Mon Oct 27 08:58:52 PDT 2008

The Material World and The Shapes of Crystals

As Madonna once said, 'We are living in a material world'.

And as Madonna indicates, occasionally it is interesting to reflect on the fact that the world around us is composed of molecules and atoms.

Indeed, the Greeks deduced the fact that substances must be composed of indivisible units called atoms in the sixth century BC.

However, it is sometimes hard to appreciate the importance and relevance of atoms and molecules in day to day life.

If you find yourself wondering about the immediate relevance of atoms in the world around you, take a look at a simple crystal. A diamond in a piece of jewelry, a grain of sugar, or salt has a very well defined shape. And that shape is determined by the structure of the atomic surfaces which make up that crystal.

Diamonds, sugar, and salt adopt their well defined shapes because of their regular atomic patterns. It doesn't matter how you make salt, it always makes crystals which are cubic. The well defined shapes of diamond, sugar, and all manner of crystals are a results of the well defined structures which their atoms adopt.

The image below is a view of the structure of a crystal of perovskite. Many compounds adopt the perovskite structure, including CaTiO3, BaTiO3 and MgSiO3. However, this is not an atomic level view, instead it is a view of the shape or morphology of a crystal of perovskite as you would see it in a sample of the real material.

Perovskite Morphology

Using modeling techniques, and a knowledge of the crystal structure of perovskite, it is possible to calculate the morphology of the crystal.

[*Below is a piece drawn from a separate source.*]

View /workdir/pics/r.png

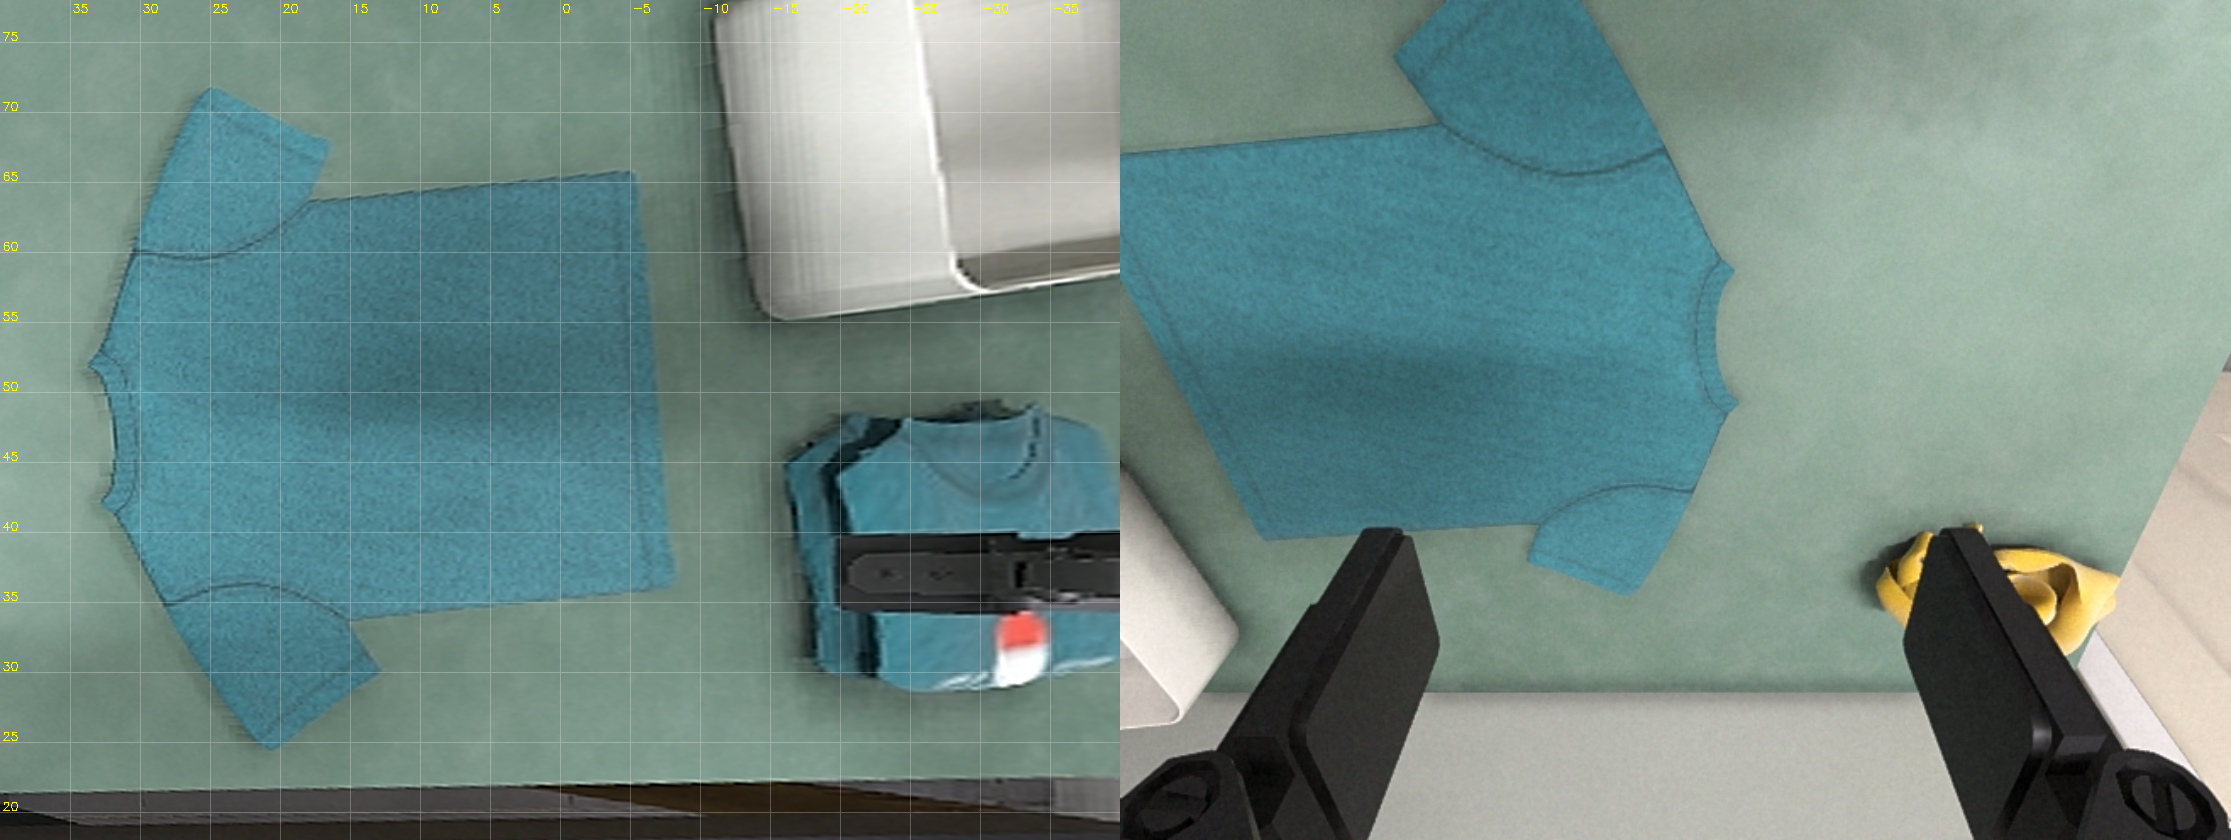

Here is how atomic and molecular structure determines molecular shape. Atoms and molecules in crystals form regular packing arrangements based on inter-atomic forces. These forces cause the atoms of a given substance to always arrange themselves in a well defined structure.

However, crystals have a set of surfaces and these surfaces, for small crystals, are chosen such that the overall energy of the crystal is minimized. So the crystal favors surfaces with low energies. So the bulk packing of the atoms into the crystal and the surfaces which are seen in small crystals are those which minimize the energy of the system.

In our material world, diamonds, sugar, and salt, and all manner of materials, adopt their well defined crystal shapes as a consequence of their constituent atoms and the minimization of the energy of their systems.